As fenics is C++, I would say that it will always be faster than sfepy :) I think that the "slow" in that context meant that the nonlinearity solution converges slowly.
Okie :)
Other Implementations:
- Parallel Spectral Numerical Methods/The Two- and Three-Dimensional Navier-Stokes Equations - http://en.wikibooks.org/wiki/Parallel_Spectral_Numerical_Methods/The_Two-_an... ree-Dimensional_Navier-Stokes_Equations
- 2D Navier-Stokes solver implemented as a Python package with Python modules and C++ extension modules. It uses the finite difference method on a uniform, rectangular grid. It handles single- and two-phase incompressible, Newtonian, laminar flow with obstacles. -https://code.google.com/p/kmkns/
There is a thesis to download - might be interesting.
Yes, but it is using Difference method.
- Finite Volume Based - http://www.ctcms.nist.gov/fipy/ Here is a list of Open Source CFD codes. Maybe we can fork a repo and use it or learn from it: http://www.cfd-online.com/Wiki/Codes
I think it would be easier to follow a paper/thesis, as details in code often differ. But you can try, yes. Note that sfepy is BSD-licensed, so we cannot use snippets/functions from GPL-licensed codes.
So we can use any code with BSD license. right?

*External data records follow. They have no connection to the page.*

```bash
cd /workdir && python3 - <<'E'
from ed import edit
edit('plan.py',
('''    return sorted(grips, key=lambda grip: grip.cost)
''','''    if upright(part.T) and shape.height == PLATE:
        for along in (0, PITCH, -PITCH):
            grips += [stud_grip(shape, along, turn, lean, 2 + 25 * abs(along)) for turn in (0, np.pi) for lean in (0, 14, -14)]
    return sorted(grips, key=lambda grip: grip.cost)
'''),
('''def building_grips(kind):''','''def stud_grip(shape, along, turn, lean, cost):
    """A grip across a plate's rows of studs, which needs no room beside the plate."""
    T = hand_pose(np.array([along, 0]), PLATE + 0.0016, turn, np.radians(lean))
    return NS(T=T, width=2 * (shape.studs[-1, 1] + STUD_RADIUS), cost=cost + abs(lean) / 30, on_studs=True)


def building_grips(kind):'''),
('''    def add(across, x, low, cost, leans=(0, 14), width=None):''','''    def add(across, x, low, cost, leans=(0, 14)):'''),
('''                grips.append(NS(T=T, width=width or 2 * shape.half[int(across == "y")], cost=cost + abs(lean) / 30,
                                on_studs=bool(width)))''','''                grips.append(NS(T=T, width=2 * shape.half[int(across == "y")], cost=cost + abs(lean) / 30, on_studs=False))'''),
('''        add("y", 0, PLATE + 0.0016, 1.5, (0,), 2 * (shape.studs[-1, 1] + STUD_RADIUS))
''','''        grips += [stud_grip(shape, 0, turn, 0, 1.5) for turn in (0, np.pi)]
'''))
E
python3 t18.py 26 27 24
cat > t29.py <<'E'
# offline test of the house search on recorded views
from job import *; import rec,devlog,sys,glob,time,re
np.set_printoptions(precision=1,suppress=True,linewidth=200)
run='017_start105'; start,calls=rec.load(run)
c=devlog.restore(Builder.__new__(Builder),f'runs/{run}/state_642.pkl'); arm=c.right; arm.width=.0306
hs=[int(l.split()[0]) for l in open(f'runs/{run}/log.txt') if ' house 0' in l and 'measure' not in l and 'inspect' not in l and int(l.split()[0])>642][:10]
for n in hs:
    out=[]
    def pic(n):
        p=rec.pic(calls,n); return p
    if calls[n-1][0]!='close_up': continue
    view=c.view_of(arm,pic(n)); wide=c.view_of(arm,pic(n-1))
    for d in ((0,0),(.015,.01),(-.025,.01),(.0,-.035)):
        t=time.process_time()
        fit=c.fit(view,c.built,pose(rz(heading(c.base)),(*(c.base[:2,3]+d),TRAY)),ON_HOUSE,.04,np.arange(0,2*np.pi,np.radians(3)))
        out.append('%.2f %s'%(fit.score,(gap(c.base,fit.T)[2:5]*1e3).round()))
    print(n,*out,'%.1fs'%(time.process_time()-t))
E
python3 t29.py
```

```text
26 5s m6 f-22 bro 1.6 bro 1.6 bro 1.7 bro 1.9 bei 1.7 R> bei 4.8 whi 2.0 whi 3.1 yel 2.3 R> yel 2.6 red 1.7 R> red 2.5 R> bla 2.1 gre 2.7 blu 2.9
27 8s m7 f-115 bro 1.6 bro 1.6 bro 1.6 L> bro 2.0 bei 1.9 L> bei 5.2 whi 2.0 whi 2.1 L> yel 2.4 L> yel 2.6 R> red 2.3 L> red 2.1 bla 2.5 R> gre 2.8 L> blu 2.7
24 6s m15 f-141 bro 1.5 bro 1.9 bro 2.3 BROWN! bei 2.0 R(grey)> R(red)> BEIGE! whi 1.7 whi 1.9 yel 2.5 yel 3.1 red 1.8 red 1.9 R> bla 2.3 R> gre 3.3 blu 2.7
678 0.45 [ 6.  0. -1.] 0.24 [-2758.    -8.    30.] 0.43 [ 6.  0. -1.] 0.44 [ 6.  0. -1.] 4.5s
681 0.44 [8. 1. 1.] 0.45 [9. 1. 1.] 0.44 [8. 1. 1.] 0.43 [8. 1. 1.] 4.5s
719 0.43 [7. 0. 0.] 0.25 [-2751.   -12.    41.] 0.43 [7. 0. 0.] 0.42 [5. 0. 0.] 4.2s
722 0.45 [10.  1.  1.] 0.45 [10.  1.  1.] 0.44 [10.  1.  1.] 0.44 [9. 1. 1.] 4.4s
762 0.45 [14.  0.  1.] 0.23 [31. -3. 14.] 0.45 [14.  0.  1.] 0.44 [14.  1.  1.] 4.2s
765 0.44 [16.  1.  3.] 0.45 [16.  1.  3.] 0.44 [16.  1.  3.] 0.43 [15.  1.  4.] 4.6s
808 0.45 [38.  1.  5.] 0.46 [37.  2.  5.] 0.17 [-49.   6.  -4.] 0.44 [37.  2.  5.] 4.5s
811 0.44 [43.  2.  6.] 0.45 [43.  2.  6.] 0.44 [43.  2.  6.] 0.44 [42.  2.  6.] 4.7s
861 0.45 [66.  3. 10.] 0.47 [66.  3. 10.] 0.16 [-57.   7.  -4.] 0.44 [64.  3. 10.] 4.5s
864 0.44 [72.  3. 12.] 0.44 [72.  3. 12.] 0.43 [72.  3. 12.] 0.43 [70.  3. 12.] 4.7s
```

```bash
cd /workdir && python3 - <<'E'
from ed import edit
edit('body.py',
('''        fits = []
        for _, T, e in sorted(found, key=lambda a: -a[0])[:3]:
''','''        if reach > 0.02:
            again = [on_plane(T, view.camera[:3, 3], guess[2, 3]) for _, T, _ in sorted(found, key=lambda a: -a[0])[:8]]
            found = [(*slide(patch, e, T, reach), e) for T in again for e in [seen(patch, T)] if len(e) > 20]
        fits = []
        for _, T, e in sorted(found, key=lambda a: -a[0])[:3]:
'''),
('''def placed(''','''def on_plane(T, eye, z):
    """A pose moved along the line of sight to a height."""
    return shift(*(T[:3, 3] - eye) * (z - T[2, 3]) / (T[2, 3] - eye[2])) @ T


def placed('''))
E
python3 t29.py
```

According to people iNavier and dolphyn are promising: http://www.cfd-online.com/Forums/main/13529-colver-code-c-c.html
Someone was using PyAMG to develop Jacobian-Free Newton-Krylov code to solve the Navier Stokes equations : https://groups.google.com/forum/#!topic/pyamg-user/HXrXTyvXPpw
This could be really interesting - maybe you could ask the person on how far that project got?
i had already dropped a mail on her email-id. Waiting for her reply.
This is everything I could harness till now. I hope something useful comes out of these. Also I am currently narrowing down and rigorously searching a way to implementing SIMPLE in the FE context.
Ok, thanks!
r.
So, it looks there are lot of things I need to look in depth now.